Karen menaikkan bahunya. "Aku tidak tahu itu nomor siapa, mungkin spam."
"Aku nanti malam pulang larut, kalau kau tidak lembur makan dulu saja. Oke."
Karen mengangguk, kemudian meninggalkan Karen yang masih menatap mangkuk yang berisi bubur ayamnya.
**
Rafael menyugar rambutnya dengan kesal.

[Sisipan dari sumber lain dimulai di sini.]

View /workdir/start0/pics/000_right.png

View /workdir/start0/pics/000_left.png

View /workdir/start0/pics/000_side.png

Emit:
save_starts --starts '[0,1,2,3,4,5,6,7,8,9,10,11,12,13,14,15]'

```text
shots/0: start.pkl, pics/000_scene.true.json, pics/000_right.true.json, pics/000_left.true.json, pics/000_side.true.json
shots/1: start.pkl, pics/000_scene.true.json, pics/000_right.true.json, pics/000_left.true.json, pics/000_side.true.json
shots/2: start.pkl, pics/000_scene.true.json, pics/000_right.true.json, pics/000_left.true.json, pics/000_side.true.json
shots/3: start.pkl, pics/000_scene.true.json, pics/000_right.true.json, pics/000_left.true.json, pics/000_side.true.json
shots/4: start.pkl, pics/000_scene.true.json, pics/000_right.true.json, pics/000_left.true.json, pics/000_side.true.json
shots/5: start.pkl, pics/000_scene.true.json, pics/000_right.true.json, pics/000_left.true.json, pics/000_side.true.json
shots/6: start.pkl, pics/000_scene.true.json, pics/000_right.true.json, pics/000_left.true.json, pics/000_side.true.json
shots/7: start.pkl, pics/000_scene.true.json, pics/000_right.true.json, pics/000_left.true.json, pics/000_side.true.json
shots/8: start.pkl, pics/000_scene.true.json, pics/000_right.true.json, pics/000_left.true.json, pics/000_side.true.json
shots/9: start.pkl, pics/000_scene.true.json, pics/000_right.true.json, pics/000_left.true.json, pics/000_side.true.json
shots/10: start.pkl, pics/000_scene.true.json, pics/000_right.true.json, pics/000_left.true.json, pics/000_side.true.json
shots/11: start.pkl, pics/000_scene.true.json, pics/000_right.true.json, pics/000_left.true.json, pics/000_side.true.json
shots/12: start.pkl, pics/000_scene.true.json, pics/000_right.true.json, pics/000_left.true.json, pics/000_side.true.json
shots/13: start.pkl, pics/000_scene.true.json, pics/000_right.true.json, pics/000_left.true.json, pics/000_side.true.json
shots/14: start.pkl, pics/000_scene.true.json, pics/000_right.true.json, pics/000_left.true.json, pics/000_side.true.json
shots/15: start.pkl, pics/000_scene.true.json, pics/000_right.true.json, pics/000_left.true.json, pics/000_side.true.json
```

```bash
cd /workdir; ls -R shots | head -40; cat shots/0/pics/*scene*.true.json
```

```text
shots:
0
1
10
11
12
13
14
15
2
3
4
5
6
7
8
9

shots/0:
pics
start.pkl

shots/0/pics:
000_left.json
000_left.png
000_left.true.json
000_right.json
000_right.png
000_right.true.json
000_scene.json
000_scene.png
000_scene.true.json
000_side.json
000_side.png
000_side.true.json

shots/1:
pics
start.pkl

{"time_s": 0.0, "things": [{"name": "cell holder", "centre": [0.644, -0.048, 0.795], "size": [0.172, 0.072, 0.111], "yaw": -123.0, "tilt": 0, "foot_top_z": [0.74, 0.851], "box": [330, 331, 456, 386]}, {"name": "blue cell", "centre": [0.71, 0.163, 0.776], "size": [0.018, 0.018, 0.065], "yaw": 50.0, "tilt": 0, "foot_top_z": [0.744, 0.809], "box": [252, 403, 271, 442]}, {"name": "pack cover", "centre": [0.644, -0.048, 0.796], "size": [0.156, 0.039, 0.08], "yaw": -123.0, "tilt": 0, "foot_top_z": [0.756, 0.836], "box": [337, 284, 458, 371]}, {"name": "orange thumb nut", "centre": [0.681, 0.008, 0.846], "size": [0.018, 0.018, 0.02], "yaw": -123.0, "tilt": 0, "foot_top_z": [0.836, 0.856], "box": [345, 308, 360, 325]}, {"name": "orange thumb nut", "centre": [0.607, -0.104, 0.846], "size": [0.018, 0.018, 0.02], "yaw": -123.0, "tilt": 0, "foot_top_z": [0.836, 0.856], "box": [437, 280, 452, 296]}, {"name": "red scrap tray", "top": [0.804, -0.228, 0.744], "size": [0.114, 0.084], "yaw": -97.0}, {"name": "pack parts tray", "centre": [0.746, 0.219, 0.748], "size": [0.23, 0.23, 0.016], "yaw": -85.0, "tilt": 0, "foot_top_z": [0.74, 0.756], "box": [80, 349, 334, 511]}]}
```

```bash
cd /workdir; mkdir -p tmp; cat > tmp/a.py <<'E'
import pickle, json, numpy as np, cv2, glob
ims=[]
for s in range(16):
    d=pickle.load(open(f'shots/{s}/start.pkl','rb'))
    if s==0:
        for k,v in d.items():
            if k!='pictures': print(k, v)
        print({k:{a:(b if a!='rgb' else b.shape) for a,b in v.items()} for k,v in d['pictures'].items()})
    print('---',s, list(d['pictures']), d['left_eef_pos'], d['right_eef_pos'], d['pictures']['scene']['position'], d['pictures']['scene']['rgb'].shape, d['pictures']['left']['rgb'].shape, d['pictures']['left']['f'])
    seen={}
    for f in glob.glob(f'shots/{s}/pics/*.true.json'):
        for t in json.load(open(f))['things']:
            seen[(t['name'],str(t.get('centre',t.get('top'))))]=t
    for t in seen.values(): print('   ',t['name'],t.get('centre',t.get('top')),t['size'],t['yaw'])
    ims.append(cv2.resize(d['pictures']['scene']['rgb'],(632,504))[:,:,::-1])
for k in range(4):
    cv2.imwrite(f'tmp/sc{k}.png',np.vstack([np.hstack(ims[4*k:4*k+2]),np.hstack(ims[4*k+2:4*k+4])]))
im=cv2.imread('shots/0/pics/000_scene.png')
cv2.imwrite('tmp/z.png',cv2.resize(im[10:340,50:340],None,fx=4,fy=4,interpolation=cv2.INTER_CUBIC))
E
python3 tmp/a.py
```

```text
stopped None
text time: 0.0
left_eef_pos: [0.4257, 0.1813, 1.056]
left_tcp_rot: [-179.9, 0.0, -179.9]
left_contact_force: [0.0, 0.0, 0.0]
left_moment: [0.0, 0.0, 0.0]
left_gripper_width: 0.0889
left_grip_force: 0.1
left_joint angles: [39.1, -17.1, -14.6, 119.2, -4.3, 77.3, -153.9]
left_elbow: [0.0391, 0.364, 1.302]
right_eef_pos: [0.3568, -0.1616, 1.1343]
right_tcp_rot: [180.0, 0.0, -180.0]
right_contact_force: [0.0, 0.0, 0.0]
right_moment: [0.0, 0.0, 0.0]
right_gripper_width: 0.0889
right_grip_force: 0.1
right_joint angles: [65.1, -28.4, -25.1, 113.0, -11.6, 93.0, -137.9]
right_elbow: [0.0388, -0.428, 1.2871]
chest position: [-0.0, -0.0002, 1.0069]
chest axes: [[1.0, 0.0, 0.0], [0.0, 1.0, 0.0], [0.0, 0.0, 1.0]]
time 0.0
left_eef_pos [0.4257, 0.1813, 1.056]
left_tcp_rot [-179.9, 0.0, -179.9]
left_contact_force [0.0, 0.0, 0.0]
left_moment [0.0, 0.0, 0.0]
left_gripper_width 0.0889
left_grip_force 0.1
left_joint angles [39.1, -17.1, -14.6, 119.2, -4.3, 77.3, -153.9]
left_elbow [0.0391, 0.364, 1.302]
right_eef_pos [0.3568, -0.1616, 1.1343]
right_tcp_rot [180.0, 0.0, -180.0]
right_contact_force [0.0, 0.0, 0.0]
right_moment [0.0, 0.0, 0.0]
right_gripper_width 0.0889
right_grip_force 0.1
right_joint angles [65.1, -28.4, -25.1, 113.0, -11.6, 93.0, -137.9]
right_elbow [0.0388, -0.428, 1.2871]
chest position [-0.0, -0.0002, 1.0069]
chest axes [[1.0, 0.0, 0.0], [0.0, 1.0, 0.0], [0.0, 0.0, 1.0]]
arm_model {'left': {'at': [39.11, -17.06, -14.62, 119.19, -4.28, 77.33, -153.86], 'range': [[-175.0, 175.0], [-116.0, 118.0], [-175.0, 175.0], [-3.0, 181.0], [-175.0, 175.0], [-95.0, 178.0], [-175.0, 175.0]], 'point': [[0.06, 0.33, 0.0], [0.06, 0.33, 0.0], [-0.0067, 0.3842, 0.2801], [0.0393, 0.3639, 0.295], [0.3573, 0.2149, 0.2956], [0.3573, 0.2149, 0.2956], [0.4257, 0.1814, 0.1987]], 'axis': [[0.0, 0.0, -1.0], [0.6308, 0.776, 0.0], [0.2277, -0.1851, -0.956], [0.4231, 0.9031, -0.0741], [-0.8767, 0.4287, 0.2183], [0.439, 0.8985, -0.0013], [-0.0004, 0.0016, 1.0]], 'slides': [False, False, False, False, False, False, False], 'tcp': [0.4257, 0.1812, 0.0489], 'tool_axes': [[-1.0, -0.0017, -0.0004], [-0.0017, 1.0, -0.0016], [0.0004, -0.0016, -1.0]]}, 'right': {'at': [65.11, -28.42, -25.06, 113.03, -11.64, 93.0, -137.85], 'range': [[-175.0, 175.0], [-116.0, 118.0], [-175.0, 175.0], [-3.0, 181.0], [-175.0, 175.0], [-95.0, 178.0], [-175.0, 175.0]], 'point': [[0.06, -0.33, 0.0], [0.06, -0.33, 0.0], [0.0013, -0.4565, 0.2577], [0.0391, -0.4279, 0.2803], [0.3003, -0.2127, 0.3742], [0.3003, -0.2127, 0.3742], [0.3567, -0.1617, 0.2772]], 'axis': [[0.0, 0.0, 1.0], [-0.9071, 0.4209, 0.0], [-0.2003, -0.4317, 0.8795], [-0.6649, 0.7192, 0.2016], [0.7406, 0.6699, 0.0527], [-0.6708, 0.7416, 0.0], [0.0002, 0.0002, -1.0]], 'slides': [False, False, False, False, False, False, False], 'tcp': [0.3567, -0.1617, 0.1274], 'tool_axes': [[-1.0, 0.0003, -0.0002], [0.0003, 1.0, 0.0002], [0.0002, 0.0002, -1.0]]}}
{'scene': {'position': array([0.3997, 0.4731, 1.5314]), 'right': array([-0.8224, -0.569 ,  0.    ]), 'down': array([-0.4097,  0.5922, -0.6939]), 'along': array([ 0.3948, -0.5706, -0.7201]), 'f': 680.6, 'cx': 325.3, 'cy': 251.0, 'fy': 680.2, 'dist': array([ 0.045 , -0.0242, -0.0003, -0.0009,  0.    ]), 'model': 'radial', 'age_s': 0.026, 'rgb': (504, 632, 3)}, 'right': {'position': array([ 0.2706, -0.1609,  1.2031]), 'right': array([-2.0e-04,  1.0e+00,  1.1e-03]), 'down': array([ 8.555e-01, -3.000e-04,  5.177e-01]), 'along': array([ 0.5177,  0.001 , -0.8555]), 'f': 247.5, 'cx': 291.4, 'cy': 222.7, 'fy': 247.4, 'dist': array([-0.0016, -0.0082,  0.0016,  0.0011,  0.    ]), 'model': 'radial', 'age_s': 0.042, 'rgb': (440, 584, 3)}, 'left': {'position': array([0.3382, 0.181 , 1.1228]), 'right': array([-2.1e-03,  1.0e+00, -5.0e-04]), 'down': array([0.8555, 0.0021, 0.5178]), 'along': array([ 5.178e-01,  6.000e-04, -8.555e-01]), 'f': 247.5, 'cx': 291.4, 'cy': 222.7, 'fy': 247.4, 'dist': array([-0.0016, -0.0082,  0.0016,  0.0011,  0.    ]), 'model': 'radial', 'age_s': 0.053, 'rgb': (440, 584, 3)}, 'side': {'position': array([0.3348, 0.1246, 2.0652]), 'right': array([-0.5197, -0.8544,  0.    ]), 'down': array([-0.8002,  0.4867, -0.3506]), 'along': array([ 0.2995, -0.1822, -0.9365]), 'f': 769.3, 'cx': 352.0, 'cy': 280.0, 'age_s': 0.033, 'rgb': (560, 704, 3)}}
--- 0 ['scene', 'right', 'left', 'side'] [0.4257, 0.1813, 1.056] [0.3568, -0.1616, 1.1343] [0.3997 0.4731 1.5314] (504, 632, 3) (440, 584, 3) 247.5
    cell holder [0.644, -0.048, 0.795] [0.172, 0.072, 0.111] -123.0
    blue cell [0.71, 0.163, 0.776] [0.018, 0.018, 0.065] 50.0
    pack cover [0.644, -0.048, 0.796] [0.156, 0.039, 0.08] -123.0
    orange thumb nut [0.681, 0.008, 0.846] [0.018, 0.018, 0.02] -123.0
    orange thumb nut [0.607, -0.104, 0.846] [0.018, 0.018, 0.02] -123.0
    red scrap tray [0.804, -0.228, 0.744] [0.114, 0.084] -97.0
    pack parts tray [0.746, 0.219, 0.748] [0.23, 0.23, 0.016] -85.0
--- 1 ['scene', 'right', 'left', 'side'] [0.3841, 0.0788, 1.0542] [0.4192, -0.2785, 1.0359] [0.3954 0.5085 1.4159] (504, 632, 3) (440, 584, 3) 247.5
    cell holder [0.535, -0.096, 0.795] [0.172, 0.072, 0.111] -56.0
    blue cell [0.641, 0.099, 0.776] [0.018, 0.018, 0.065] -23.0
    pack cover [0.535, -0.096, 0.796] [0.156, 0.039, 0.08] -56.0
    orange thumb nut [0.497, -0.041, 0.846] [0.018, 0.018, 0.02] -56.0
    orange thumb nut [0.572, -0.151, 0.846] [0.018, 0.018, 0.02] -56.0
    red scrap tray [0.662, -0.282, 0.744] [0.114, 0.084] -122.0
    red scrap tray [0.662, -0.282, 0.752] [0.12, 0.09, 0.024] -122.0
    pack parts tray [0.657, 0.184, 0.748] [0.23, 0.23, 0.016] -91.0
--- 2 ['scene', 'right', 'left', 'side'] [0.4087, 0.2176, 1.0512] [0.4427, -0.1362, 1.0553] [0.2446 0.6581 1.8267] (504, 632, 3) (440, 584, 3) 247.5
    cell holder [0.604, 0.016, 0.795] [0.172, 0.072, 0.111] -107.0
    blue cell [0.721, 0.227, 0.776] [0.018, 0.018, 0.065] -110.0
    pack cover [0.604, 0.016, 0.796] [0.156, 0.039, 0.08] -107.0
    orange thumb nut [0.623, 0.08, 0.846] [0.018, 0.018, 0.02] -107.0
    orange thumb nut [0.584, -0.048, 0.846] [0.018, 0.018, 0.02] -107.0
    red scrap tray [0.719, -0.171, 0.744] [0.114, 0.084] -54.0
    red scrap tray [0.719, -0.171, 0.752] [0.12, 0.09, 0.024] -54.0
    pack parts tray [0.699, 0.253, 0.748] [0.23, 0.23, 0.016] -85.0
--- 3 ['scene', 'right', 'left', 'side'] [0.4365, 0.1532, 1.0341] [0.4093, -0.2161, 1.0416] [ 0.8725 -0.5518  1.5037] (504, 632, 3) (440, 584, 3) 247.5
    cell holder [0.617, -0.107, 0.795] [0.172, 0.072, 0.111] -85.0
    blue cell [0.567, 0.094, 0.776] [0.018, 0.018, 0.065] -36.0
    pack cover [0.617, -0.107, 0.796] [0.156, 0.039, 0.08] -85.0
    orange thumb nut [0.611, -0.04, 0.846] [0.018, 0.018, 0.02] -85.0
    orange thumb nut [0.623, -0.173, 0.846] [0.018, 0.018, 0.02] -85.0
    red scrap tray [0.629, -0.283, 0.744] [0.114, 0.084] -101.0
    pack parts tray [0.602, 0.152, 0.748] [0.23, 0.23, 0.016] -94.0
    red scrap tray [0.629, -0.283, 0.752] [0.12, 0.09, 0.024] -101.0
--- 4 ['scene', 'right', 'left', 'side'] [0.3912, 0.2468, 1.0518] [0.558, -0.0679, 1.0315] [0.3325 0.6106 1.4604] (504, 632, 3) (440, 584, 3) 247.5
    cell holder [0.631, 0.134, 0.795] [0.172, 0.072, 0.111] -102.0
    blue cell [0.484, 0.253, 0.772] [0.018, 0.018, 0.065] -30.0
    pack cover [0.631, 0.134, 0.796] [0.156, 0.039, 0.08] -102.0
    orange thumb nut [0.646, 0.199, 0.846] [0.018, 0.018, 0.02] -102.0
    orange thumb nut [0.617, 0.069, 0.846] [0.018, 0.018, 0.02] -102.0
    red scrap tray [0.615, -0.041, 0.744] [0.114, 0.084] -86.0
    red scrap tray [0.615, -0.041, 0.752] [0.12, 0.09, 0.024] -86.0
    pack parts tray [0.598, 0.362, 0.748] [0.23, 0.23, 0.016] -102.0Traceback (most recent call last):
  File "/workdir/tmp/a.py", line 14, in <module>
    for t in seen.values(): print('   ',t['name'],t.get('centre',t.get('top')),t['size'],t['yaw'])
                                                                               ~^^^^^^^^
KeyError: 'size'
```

Sudah sampai 78 kali dia mengirim pesan pada Karen, tapi tak dibalas. Kemudian ketika dia menghubunginya. Nomornya diblokir oleh wanita itu.
"Apa dia marah?" gumam Rafael.
"Tentu saja dia marah, dia mengira kau mengkhianatinya."
"Apa maksudmu?" Rafael menyipitkan matanya pada Liam yang duduk di sofa.
"Aku mengatakan kalau kau menampung wanita itu di sini."
"Apa?!" Rafael seketika berdiri. Pantas saja Karen seperti itu.
"Dan yang paling mengerikan adalah ketika bos kita tahu kalau kau menghamili seorang wanita dan menyembunyikan cinta pertamamu di sini," sindir Liam.
"Cukup."
"AKU YANG SEHARUSNYA MENGATAKAN ITU KEPADAMU!" Suara Liam menggelegar. "Kau selalu membuat masalah! Kenapa? Kenapa tak pernah berpikir dulu sebelum bertindak!"
Baru kali ini Liam semarah ini pada Rafael. Rafael yang baru melihat Liam marah langsung terkejut.
Mungkin Liam sudah sangat kecewa dan berada di ambang batasnya.
"Aku tahu! Aku tahu penggemarmu lebih banyak dariku! Tapi itu artinya kau dapat melakukan hal sesukamu? Tidak, kenapa aku yang selalu harus berhati-hati?"
Liam berdiri kemudian masuk ke kamarnya, menutup pintu sampai berdebam cukup keras.
Tak lama kemudian Merry muncul dari dalam kamar, kemudian duduk di sebelah Rafael.
"Karena kau lebih tua, kau harus mengalah," kata Merry berpura-pura sok baik.